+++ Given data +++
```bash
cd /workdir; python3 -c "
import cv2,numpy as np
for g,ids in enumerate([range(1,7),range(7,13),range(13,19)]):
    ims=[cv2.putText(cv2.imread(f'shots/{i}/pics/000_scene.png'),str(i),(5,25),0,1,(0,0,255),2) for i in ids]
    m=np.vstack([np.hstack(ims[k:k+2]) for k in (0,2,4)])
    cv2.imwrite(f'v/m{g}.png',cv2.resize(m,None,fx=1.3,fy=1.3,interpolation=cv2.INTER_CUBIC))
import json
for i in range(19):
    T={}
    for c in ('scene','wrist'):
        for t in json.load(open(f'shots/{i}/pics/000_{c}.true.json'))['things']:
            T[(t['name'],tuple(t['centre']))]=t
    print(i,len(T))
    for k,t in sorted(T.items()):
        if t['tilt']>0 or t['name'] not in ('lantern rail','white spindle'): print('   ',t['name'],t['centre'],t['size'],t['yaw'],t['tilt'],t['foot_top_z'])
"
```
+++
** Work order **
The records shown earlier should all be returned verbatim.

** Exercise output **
```bash
cd /workdir; python3 -c "
import cv2,numpy as np
for g,ids in enumerate([range(1,7),range(7,13),range(13,19)]):
    ims=[cv2.putText(cv2.imread(f'shots/{i}/pics/000_scene.png'),str(i),(5,25),0,1,(0,0,255),2) for i in ids]
    m=np.vstack([np.hstack(ims[k:k+2]) for k in (0,2,4)])
    cv2.imwrite(f'v/m{g}.png',cv2.resize(m,None,fx=1.3,fy=1.3,interpolation=cv2.INTER_CUBIC))
import json
for i in range(19):
    T={}
    for c in ('scene','wrist'):
        for t in json.load(open(f'shots/{i}/pics/000_{c}.true.json'))['things']:
            T[(t['name'],tuple(t['centre']))]=t
    print(i,len(T))
    for k,t in sorted(T.items()):
        if t['tilt']>0 or t['name'] not in ('lantern rail','white spindle'): print('   ',t['name'],t['centre'],t['size'],t['yaw'],t['tilt'],t['foot_top_z'])
"
```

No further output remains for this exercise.